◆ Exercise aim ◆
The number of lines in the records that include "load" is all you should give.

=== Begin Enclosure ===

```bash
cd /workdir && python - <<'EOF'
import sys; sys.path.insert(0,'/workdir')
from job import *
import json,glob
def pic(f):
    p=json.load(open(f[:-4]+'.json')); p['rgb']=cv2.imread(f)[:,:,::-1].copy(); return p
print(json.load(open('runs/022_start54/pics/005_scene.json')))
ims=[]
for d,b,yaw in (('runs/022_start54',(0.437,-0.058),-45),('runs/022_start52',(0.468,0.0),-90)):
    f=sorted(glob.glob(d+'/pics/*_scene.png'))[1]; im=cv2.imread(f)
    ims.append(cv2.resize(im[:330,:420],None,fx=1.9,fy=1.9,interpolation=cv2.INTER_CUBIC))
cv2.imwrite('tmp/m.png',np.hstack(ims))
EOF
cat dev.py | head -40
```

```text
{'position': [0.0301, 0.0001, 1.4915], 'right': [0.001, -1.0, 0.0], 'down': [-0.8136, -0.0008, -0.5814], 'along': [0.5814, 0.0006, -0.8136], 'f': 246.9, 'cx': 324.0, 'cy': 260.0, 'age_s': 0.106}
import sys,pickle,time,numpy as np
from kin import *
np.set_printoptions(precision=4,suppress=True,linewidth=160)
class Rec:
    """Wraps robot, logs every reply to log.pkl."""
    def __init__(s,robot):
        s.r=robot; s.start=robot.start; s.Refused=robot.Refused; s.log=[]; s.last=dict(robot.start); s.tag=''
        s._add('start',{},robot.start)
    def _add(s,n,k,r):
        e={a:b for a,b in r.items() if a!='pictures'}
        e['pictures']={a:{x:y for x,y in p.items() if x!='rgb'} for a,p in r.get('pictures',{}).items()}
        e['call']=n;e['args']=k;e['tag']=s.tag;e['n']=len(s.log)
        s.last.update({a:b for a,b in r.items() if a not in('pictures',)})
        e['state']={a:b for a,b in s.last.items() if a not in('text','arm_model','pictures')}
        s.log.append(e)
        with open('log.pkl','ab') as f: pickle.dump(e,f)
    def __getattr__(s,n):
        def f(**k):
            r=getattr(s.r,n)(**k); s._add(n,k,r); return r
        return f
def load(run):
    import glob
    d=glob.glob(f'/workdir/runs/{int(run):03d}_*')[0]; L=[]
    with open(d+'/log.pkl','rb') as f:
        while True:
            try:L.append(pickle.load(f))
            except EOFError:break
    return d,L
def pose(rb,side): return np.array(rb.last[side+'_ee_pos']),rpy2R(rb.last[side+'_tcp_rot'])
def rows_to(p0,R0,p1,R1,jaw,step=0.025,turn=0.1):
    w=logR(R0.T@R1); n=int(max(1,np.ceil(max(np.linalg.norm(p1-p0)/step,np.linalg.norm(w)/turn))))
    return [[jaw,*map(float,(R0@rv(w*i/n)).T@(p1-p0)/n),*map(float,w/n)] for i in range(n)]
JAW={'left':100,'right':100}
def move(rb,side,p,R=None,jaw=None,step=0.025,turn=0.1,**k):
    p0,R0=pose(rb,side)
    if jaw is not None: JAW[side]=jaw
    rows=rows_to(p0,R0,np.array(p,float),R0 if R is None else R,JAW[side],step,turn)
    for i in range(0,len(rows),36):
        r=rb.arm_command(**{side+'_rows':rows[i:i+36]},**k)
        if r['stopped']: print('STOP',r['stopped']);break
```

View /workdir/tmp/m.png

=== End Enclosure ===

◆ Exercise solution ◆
4